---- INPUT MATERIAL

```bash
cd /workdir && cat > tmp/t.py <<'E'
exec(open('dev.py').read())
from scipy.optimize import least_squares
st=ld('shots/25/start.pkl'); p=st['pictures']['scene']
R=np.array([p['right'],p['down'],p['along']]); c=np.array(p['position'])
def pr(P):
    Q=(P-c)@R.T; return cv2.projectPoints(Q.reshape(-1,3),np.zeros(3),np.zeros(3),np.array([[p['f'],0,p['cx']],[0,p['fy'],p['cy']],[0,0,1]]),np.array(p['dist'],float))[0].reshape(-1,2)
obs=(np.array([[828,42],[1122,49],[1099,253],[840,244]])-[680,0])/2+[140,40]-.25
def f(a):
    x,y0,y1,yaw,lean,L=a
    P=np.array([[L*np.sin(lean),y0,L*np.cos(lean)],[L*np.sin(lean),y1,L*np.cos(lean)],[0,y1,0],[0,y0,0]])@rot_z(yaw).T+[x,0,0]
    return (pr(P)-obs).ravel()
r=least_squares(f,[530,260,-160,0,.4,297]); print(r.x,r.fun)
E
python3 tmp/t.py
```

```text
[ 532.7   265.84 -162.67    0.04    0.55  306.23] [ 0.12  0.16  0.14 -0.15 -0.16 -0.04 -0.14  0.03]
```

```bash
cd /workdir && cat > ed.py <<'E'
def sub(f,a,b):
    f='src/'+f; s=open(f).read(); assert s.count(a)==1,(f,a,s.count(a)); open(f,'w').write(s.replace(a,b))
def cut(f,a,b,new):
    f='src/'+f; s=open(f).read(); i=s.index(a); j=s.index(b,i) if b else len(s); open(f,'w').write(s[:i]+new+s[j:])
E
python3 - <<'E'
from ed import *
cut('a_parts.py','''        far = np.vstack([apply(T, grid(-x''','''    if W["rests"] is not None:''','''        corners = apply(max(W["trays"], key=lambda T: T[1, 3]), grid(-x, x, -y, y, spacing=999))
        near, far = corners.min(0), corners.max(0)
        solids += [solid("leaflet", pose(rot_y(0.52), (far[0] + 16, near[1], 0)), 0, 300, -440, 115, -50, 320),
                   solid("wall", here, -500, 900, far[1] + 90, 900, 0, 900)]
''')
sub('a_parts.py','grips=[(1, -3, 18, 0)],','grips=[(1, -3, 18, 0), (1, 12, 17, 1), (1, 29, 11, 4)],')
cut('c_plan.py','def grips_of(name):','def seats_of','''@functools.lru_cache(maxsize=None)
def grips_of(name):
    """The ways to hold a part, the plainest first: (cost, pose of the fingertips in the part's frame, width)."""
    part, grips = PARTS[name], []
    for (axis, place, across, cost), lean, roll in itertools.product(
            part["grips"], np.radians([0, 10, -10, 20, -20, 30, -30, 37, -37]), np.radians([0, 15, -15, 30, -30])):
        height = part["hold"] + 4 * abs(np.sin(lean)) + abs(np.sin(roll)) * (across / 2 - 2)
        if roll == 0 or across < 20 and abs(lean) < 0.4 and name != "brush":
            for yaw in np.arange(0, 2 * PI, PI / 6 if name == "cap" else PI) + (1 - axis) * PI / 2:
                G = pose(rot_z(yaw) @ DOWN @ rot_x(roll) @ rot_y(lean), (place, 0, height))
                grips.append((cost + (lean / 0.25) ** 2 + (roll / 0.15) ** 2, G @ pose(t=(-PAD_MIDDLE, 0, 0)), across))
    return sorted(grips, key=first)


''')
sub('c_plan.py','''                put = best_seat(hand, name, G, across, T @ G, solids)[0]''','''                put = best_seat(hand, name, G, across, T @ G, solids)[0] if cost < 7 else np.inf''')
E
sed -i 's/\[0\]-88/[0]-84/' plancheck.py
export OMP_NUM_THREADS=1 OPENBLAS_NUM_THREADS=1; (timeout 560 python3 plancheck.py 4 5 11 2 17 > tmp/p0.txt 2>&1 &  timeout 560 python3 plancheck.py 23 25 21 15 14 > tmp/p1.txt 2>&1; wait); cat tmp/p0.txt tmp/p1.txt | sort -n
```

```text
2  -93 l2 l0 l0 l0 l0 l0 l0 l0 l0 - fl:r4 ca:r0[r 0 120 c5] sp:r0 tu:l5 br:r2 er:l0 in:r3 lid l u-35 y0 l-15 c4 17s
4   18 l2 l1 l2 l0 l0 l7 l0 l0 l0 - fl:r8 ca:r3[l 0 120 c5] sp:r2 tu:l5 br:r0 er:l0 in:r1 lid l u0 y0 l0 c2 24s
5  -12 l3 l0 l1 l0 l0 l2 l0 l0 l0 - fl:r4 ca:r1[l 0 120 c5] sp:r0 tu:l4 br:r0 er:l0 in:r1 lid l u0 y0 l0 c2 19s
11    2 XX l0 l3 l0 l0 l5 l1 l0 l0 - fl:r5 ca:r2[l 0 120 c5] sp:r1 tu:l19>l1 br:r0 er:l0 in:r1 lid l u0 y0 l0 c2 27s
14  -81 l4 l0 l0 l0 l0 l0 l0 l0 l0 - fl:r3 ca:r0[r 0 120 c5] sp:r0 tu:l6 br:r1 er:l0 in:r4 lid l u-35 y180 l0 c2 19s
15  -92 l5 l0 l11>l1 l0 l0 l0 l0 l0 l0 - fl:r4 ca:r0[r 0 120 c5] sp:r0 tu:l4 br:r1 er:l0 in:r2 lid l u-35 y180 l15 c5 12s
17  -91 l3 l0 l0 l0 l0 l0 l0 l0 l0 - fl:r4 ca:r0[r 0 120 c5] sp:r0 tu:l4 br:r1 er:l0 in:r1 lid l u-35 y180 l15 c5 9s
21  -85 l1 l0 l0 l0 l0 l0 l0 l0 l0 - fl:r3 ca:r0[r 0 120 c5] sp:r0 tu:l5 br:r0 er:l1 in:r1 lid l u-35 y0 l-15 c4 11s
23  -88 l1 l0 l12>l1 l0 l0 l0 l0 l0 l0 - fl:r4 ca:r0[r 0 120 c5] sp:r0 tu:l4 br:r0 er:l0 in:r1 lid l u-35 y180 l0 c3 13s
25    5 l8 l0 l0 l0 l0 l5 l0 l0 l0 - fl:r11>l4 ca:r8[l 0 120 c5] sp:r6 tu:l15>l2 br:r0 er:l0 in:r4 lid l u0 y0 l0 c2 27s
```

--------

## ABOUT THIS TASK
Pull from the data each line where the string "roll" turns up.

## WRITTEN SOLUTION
    for (axis, place, across, cost), lean, roll in itertools.product(
        height = part["hold"] + 4 * abs(np.sin(lean)) + abs(np.sin(roll)) * (across / 2 - 2)
        if roll == 0 or across < 20 and abs(lean) < 0.4 and name != "brush":
                G = pose(rot_z(yaw) @ DOWN @ rot_x(roll) @ rot_y(lean), (place, 0, height))
                grips.append((cost + (lean / 0.25) ** 2 + (roll / 0.15) ** 2, G @ pose(t=(-PAD_MIDDLE, 0, 0)), across))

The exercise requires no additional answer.